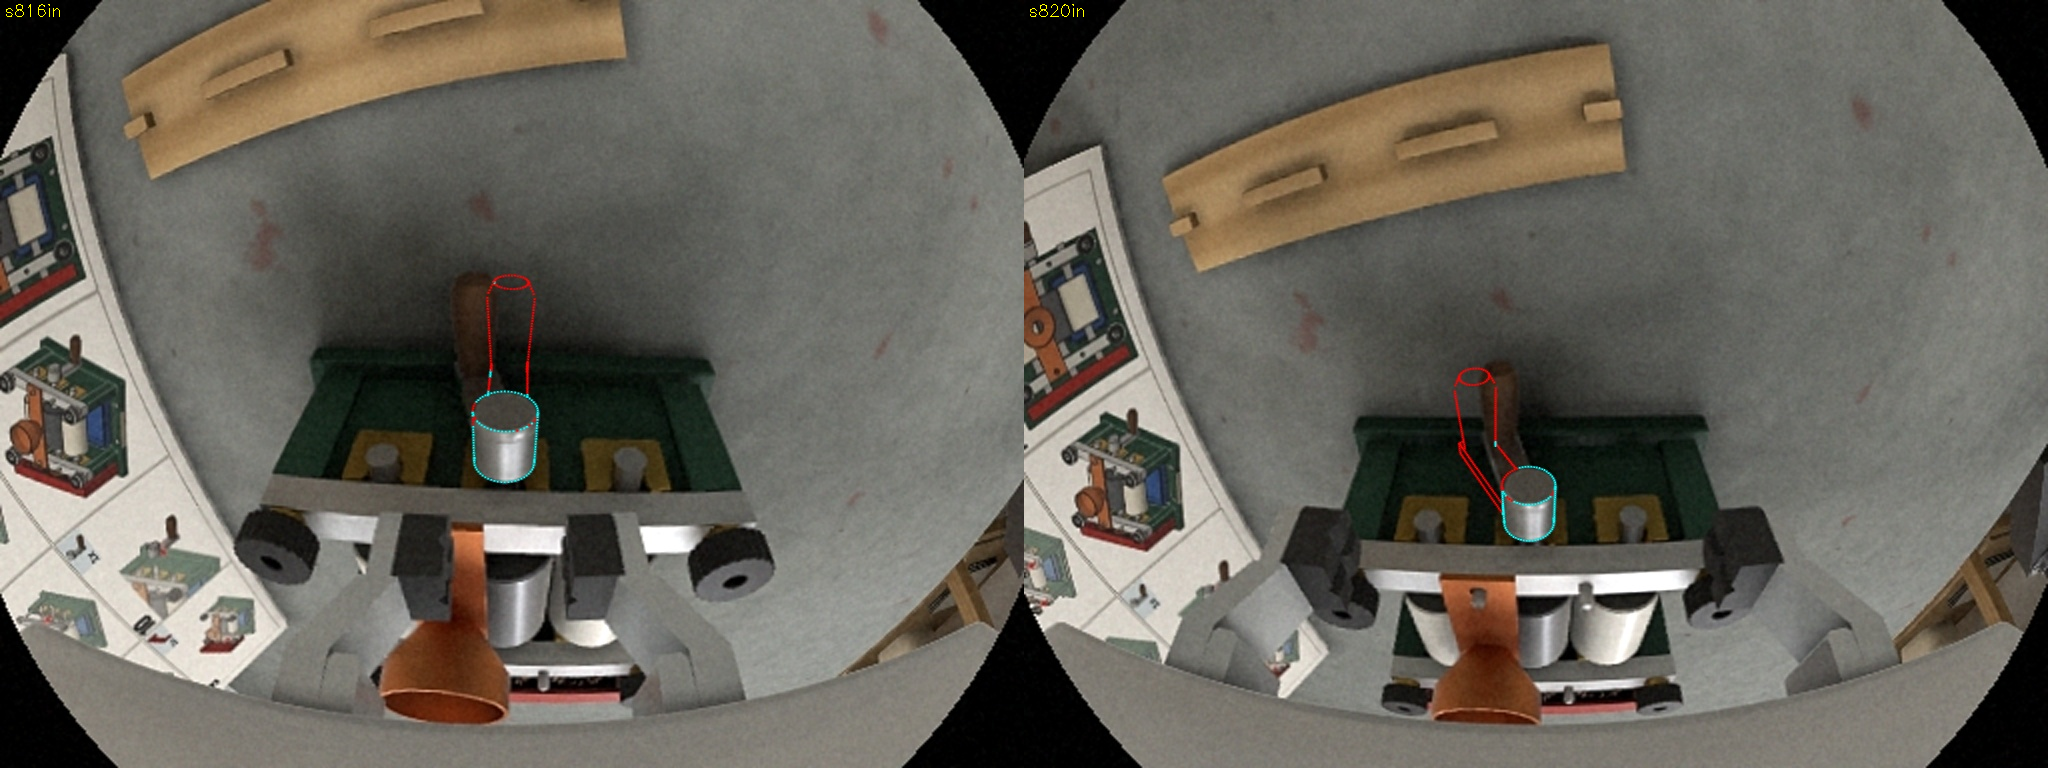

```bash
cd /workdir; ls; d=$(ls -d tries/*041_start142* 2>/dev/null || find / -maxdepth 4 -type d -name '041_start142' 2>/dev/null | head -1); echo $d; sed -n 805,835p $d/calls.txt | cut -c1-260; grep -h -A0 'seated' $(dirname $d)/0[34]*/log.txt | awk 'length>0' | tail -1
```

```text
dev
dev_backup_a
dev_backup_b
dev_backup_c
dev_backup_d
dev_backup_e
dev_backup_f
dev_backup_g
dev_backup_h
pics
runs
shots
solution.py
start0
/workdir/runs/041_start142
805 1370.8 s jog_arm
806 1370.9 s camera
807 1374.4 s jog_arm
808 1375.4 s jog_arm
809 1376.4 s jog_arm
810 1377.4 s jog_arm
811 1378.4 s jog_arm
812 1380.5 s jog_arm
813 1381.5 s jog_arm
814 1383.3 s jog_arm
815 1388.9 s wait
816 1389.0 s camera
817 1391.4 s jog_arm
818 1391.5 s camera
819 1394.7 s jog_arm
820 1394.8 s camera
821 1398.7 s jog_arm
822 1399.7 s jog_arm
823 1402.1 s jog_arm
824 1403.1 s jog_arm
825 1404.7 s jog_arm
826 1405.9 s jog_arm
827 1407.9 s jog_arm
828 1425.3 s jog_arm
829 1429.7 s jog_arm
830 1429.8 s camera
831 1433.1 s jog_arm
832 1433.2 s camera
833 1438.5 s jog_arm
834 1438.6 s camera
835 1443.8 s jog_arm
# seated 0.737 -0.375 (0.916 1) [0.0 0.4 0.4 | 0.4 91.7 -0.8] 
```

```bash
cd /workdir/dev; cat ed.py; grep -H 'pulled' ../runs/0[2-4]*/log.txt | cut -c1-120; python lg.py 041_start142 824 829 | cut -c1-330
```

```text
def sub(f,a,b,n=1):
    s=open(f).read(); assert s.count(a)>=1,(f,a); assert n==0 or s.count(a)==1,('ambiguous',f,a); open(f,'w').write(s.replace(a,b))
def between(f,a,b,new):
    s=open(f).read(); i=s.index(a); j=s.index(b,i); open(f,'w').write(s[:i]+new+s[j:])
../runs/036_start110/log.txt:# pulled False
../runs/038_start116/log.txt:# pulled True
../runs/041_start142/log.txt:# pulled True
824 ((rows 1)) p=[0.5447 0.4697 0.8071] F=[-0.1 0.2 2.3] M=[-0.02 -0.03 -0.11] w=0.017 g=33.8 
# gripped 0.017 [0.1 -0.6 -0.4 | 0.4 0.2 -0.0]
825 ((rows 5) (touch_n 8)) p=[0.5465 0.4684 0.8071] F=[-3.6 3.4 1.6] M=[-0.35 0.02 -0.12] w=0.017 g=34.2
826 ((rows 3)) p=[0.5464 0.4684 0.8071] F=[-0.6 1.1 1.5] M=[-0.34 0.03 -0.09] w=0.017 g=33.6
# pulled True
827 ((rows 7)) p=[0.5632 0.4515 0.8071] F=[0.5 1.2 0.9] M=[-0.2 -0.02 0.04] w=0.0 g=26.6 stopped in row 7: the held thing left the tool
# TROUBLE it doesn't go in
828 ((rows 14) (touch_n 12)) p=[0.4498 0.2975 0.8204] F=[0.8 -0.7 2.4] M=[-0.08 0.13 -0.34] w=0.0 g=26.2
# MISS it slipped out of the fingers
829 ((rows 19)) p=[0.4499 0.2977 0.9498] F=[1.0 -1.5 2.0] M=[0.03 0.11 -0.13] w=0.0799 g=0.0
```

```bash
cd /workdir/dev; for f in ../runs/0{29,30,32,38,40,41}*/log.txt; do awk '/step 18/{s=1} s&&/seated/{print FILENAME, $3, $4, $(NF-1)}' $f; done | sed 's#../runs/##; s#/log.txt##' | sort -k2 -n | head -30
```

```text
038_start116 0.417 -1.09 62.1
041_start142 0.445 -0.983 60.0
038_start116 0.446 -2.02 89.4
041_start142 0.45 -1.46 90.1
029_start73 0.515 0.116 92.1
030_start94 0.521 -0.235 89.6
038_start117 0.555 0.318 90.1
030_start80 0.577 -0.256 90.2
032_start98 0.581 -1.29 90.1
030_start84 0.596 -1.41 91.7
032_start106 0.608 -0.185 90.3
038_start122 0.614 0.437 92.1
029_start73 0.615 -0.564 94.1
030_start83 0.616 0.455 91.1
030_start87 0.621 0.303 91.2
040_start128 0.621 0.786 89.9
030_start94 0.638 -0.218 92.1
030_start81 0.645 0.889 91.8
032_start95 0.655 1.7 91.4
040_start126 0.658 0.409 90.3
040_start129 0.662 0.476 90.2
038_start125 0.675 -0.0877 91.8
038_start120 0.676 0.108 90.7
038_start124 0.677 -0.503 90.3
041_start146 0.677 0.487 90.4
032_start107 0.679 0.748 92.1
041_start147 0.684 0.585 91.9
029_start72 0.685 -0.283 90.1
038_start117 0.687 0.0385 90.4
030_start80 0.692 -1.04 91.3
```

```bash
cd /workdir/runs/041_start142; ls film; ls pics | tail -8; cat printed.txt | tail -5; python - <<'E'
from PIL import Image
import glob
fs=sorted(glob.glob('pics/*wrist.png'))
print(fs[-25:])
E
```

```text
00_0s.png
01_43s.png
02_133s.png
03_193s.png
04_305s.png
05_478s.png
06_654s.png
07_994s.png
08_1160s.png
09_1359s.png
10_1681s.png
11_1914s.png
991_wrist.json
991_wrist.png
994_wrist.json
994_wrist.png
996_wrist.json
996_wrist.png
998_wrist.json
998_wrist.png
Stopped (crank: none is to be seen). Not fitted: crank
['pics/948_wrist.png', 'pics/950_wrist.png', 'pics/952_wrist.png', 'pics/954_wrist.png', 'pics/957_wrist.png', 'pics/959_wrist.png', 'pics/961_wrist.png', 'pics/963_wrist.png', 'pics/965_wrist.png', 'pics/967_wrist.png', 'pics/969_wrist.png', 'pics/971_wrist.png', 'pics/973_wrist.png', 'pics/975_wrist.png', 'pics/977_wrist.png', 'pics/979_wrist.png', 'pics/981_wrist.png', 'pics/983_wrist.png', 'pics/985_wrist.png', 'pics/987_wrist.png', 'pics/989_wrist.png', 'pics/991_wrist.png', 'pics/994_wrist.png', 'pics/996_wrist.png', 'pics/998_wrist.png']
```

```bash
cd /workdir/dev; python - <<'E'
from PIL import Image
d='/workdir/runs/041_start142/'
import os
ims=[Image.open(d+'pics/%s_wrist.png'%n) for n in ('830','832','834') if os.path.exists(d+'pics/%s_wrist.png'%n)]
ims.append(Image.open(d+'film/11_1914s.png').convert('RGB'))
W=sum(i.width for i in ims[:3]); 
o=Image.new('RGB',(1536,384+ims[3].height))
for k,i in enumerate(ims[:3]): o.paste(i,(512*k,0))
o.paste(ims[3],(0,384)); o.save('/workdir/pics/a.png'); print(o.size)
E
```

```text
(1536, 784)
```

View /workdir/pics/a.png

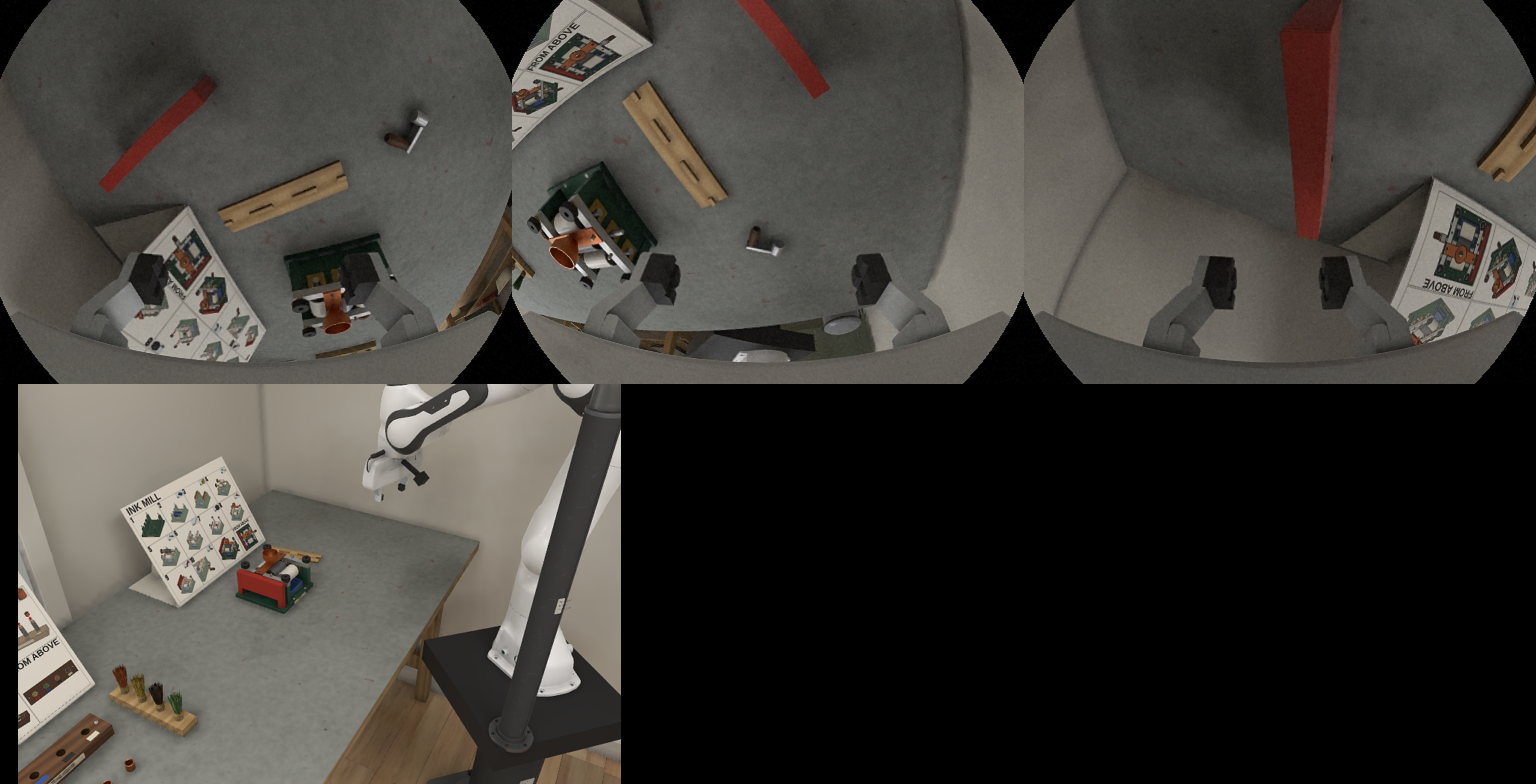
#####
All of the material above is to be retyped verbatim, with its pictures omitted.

```bash
cd /workdir; ls; d=$(ls -d tries/*041_start142* 2>/dev/null || find / -maxdepth 4 -type d -name '041_start142' 2>/dev/null | head -1); echo $d; sed -n 805,835p $d/calls.txt | cut -c1-260; grep -h -A0 'seated' $(dirname $d)/0[34]*/log.txt | awk 'length>0' | tail -1
```

```text
dev
dev_backup_a
dev_backup_b
dev_backup_c
dev_backup_d
dev_backup_e
dev_backup_f
dev_backup_g
dev_backup_h
pics
runs
shots
solution.py
start0
/workdir/runs/041_start142
805 1370.8 s jog_arm
806 1370.9 s camera
807 1374.4 s jog_arm
808 1375.4 s jog_arm
809 1376.4 s jog_arm
810 1377.4 s jog_arm
811 1378.4 s jog_arm
812 1380.5 s jog_arm
813 1381.5 s jog_arm
814 1383.3 s jog_arm
815 1388.9 s wait
816 1389.0 s camera
817 1391.4 s jog_arm
818 1391.5 s camera
819 1394.7 s jog_arm
820 1394.8 s camera
821 1398.7 s jog_arm
822 1399.7 s jog_arm
823 1402.1 s jog_arm
824 1403.1 s jog_arm
825 1404.7 s jog_arm
826 1405.9 s jog_arm
827 1407.9 s jog_arm
828 1425.3 s jog_arm
829 1429.7 s jog_arm
830 1429.8 s camera
831 1433.1 s jog_arm
832 1433.2 s camera
833 1438.5 s jog_arm
834 1438.6 s camera
835 1443.8 s jog_arm
# seated 0.737 -0.375 (0.916 1) [0.0 0.4 0.4 | 0.4 91.7 -0.8] 
```

```bash
cd /workdir/dev; cat ed.py; grep -H 'pulled' ../runs/0[2-4]*/log.txt | cut -c1-120; python lg.py 041_start142 824 829 | cut -c1-330
```

```text
def sub(f,a,b,n=1):
    s=open(f).read(); assert s.count(a)>=1,(f,a); assert n==0 or s.count(a)==1,('ambiguous',f,a); open(f,'w').write(s.replace(a,b))
def between(f,a,b,new):
    s=open(f).read(); i=s.index(a); j=s.index(b,i); open(f,'w').write(s[:i]+new+s[j:])
../runs/036_start110/log.txt:# pulled False
../runs/038_start116/log.txt:# pulled True
../runs/041_start142/log.txt:# pulled True
824 ((rows 1)) p=[0.5447 0.4697 0.8071] F=[-0.1 0.2 2.3] M=[-0.02 -0.03 -0.11] w=0.017 g=33.8 
# gripped 0.017 [0.1 -0.6 -0.4 | 0.4 0.2 -0.0]
825 ((rows 5) (touch_n 8)) p=[0.5465 0.4684 0.8071] F=[-3.6 3.4 1.6] M=[-0.35 0.02 -0.12] w=0.017 g=34.2
826 ((rows 3)) p=[0.5464 0.4684 0.8071] F=[-0.6 1.1 1.5] M=[-0.34 0.03 -0.09] w=0.017 g=33.6
# pulled True
827 ((rows 7)) p=[0.5632 0.4515 0.8071] F=[0.5 1.2 0.9] M=[-0.2 -0.02 0.04] w=0.0 g=26.6 stopped in row 7: the held thing left the tool
# TROUBLE it doesn't go in
828 ((rows 14) (touch_n 12)) p=[0.4498 0.2975 0.8204] F=[0.8 -0.7 2.4] M=[-0.08 0.13 -0.34] w=0.0 g=26.2
# MISS it slipped out of the fingers
829 ((rows 19)) p=[0.4499 0.2977 0.9498] F=[1.0 -1.5 2.0] M=[0.03 0.11 -0.13] w=0.0799 g=0.0
```

```bash
cd /workdir/dev; for f in ../runs/0{29,30,32,38,40,41}*/log.txt; do awk '/step 18/{s=1} s&&/seated/{print FILENAME, $3, $4, $(NF-1)}' $f; done | sed 's#../runs/##; s#/log.txt##' | sort -k2 -n | head -30
```

```text
038_start116 0.417 -1.09 62.1
041_start142 0.445 -0.983 60.0
038_start116 0.446 -2.02 89.4
041_start142 0.45 -1.46 90.1
029_start73 0.515 0.116 92.1
030_start94 0.521 -0.235 89.6
038_start117 0.555 0.318 90.1
030_start80 0.577 -0.256 90.2
032_start98 0.581 -1.29 90.1
030_start84 0.596 -1.41 91.7
032_start106 0.608 -0.185 90.3
038_start122 0.614 0.437 92.1
029_start73 0.615 -0.564 94.1
030_start83 0.616 0.455 91.1
030_start87 0.621 0.303 91.2
040_start128 0.621 0.786 89.9
030_start94 0.638 -0.218 92.1
030_start81 0.645 0.889 91.8
032_start95 0.655 1.7 91.4
040_start126 0.658 0.409 90.3
040_start129 0.662 0.476 90.2
038_start125 0.675 -0.0877 91.8
038_start120 0.676 0.108 90.7
038_start124 0.677 -0.503 90.3
041_start146 0.677 0.487 90.4
032_start107 0.679 0.748 92.1
041_start147 0.684 0.585 91.9
029_start72 0.685 -0.283 90.1
038_start117 0.687 0.0385 90.4
030_start80 0.692 -1.04 91.3
```

```bash
cd /workdir/runs/041_start142; ls film; ls pics | tail -8; cat printed.txt | tail -5; python - <<'E'
from PIL import Image
import glob
fs=sorted(glob.glob('pics/*wrist.png'))
print(fs[-25:])
E
```

```text
00_0s.png
01_43s.png
02_133s.png
03_193s.png
04_305s.png
05_478s.png
06_654s.png
07_994s.png
08_1160s.png
09_1359s.png
10_1681s.png
11_1914s.png
991_wrist.json
991_wrist.png
994_wrist.json
994_wrist.png
996_wrist.json
996_wrist.png
998_wrist.json
998_wrist.png
Stopped (crank: none is to be seen). Not fitted: crank
['pics/948_wrist.png', 'pics/950_wrist.png', 'pics/952_wrist.png', 'pics/954_wrist.png', 'pics/957_wrist.png', 'pics/959_wrist.png', 'pics/961_wrist.png', 'pics/963_wrist.png', 'pics/965_wrist.png', 'pics/967_wrist.png', 'pics/969_wrist.png', 'pics/971_wrist.png', 'pics/973_wrist.png', 'pics/975_wrist.png', 'pics/977_wrist.png', 'pics/979_wrist.png', 'pics/981_wrist.png', 'pics/983_wrist.png', 'pics/985_wrist.png', 'pics/987_wrist.png', 'pics/989_wrist.png', 'pics/991_wrist.png', 'pics/994_wrist.png', 'pics/996_wrist.png', 'pics/998_wrist.png']
```

```bash
cd /workdir/dev; python - <<'E'
from PIL import Image
d='/workdir/runs/041_start142/'
import os
ims=[Image.open(d+'pics/%s_wrist.png'%n) for n in ('830','832','834') if os.path.exists(d+'pics/%s_wrist.png'%n)]
ims.append(Image.open(d+'film/11_1914s.png').convert('RGB'))
W=sum(i.width for i in ims[:3]); 
o=Image.new('RGB',(1536,384+ims[3].height))
for k,i in enumerate(ims[:3]): o.paste(i,(512*k,0))
o.paste(ims[3],(0,384)); o.save('/workdir/pics/a.png'); print(o.size)
E
```

```text
(1536, 784)
```

View /workdir/pics/a.png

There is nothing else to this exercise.